Scripture Text: Psalm 139: 11-12
11If I say, “Surely the darkness shall cover me, and the light around me become night,” 12even the darkness is not dark to you; the night is as bright as the day, for darkness is as light to you.
If you are reading this at the time that it posts, you are in the midst of the longest night of the year. In meteorology, Earth’s winter season for the Northern Hemisphere and summer season for the Southern Hemisphere began on December 1, 2021. But the December solstice brings in the astronomical winter and summer seasons, respectively, for the two hemispheres of Earth. This will happen on December 21 at 15:59 UTC, which is 9:59 a.m. Central Standard Time for the United States. At that time, the imagined axis of the Earth will “tilt” and the seasons will change. So, for us, in the midst of the longest and darkest night, the Earth effectively tilts toward the light. After that, the nights in the Northern Hemisphere will slowly begin to shorten and the days will slowly lengthen.
So, interestingly, as our journey brings us nearer to Christmas, even the Earth shifts a bit to lean toward the light. I think that’s an important lesson. Because, as we’ve talked about before, the Light for which we look does not come flooding in unexpectedly.

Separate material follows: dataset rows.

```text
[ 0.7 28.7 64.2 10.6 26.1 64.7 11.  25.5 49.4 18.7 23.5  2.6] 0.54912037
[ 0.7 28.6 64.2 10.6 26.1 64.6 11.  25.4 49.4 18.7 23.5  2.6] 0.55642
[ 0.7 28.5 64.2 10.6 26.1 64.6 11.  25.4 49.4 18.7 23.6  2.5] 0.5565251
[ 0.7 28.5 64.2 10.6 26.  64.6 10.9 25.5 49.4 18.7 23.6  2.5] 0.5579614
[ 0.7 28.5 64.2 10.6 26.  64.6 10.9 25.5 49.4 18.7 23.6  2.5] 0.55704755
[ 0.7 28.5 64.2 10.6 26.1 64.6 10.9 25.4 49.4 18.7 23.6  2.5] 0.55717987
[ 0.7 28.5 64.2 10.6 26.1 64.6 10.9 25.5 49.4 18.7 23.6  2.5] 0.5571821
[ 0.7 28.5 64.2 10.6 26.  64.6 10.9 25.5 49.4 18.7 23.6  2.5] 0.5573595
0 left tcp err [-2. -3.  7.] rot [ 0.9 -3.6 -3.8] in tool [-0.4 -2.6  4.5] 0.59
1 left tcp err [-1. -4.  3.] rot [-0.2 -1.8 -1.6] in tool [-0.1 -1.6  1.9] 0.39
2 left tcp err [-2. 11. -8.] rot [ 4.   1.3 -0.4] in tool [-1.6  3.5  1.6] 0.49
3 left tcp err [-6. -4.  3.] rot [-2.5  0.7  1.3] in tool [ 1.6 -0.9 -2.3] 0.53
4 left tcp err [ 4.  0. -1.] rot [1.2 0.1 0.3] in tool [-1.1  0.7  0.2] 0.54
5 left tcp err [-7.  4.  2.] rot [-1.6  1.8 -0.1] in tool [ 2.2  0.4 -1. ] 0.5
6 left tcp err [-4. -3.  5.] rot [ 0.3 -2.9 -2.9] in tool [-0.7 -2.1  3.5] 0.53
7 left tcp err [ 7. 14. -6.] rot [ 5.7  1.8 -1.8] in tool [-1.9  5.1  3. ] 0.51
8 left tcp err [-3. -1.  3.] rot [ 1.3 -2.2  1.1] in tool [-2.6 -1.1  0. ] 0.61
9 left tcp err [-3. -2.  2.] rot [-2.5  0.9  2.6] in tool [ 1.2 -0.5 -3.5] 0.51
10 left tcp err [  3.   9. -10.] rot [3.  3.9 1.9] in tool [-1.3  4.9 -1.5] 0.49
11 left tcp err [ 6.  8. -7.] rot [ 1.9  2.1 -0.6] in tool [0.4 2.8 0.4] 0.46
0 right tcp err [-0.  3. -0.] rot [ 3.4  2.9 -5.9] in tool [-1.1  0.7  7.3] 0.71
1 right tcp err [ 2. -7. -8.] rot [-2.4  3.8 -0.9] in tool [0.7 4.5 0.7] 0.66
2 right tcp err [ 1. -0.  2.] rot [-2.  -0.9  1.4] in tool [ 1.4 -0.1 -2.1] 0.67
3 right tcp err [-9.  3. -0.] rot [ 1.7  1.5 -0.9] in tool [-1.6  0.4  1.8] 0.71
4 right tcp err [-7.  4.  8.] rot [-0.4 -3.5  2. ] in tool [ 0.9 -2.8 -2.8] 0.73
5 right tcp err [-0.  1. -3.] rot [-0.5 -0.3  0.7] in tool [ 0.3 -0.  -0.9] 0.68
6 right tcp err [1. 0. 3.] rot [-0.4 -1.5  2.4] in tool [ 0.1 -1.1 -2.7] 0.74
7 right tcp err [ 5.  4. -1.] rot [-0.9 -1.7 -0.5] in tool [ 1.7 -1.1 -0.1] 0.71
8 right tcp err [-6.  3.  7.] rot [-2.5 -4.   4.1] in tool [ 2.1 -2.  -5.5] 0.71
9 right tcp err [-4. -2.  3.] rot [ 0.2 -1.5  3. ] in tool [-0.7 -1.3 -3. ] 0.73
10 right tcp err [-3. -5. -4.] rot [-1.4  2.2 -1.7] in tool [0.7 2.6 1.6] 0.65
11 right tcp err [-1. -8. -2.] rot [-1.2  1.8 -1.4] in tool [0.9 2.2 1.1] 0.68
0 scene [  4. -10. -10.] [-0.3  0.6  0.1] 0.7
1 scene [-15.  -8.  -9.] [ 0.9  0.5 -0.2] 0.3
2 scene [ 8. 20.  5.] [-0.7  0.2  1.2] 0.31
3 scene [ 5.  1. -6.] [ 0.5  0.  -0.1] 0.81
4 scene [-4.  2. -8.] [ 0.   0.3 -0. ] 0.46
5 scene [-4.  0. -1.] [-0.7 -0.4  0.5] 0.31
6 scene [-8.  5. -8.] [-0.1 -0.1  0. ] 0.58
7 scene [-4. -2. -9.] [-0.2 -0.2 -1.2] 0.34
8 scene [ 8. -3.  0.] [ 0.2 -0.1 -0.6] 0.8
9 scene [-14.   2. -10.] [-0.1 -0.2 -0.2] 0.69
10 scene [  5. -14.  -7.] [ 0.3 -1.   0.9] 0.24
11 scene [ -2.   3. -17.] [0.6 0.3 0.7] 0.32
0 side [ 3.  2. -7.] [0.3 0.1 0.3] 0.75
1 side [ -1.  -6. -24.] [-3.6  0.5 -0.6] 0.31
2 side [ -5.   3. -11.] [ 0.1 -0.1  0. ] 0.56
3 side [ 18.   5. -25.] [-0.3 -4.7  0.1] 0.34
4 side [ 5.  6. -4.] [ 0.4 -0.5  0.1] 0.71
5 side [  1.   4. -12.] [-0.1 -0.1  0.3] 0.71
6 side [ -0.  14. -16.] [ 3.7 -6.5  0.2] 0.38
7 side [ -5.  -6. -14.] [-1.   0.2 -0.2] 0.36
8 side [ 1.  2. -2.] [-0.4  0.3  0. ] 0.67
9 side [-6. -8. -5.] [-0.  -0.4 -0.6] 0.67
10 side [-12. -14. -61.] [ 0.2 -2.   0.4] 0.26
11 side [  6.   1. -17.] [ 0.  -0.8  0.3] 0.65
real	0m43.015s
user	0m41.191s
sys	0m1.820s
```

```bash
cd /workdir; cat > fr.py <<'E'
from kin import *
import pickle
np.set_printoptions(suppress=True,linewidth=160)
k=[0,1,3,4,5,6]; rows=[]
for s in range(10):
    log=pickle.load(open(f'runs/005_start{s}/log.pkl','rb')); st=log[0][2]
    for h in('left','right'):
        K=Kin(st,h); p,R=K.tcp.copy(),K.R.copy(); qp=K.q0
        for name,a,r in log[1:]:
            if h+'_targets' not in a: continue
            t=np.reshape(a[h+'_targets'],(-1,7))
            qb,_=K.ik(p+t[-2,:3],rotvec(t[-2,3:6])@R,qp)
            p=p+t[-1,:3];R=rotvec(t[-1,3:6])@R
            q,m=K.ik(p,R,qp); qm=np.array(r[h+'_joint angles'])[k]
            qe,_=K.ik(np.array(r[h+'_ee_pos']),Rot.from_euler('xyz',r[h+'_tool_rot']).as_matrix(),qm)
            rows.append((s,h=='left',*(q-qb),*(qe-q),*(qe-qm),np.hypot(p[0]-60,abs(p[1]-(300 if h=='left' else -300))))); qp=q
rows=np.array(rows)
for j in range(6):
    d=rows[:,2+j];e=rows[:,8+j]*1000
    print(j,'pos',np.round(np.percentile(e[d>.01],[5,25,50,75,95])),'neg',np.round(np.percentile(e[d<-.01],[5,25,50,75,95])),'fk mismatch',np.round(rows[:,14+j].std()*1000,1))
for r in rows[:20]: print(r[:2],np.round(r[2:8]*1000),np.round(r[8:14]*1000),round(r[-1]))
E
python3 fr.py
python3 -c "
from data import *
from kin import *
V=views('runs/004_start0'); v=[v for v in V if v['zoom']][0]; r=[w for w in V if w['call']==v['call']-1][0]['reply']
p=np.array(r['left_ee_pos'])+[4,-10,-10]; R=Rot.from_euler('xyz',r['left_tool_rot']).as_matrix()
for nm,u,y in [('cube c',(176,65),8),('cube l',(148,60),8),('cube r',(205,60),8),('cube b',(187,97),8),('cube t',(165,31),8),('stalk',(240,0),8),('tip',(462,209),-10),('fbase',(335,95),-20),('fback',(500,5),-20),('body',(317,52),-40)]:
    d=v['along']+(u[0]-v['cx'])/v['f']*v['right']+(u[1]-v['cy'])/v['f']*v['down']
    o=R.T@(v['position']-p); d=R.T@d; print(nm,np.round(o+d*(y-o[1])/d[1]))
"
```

First, we journey in darkness so that we can learn the meaning of the Light. Think of the Light that comes flickering in as an invitation—an invitation to change, an invitation to grow, an invitation to understanding the meaning of the Light itself in a different way. And, so, in the darkness, we begin to tilt our axis, we begin to lean toward the Light. The change in trajectory is not just a shift so that we can see the light better; the tilt is our response to the invitation.
As the Scripture implies, even in the darkest of hours, even when we feel covered by darkness, we know there is Light. And as we tilt our lives, as we change our view, the darkness begins to be Light. That is what Advent is—a tilt toward the Light or, even better, learning to keep leaning toward the Light, regardless of how much darkness we see. Sometimes the purpose of our places of darkness are to compel us to move so that we can finally see the light, which means they really aren’t completely dark at all. We’re almost there. The Light is beckoning. Lean in toward the Light.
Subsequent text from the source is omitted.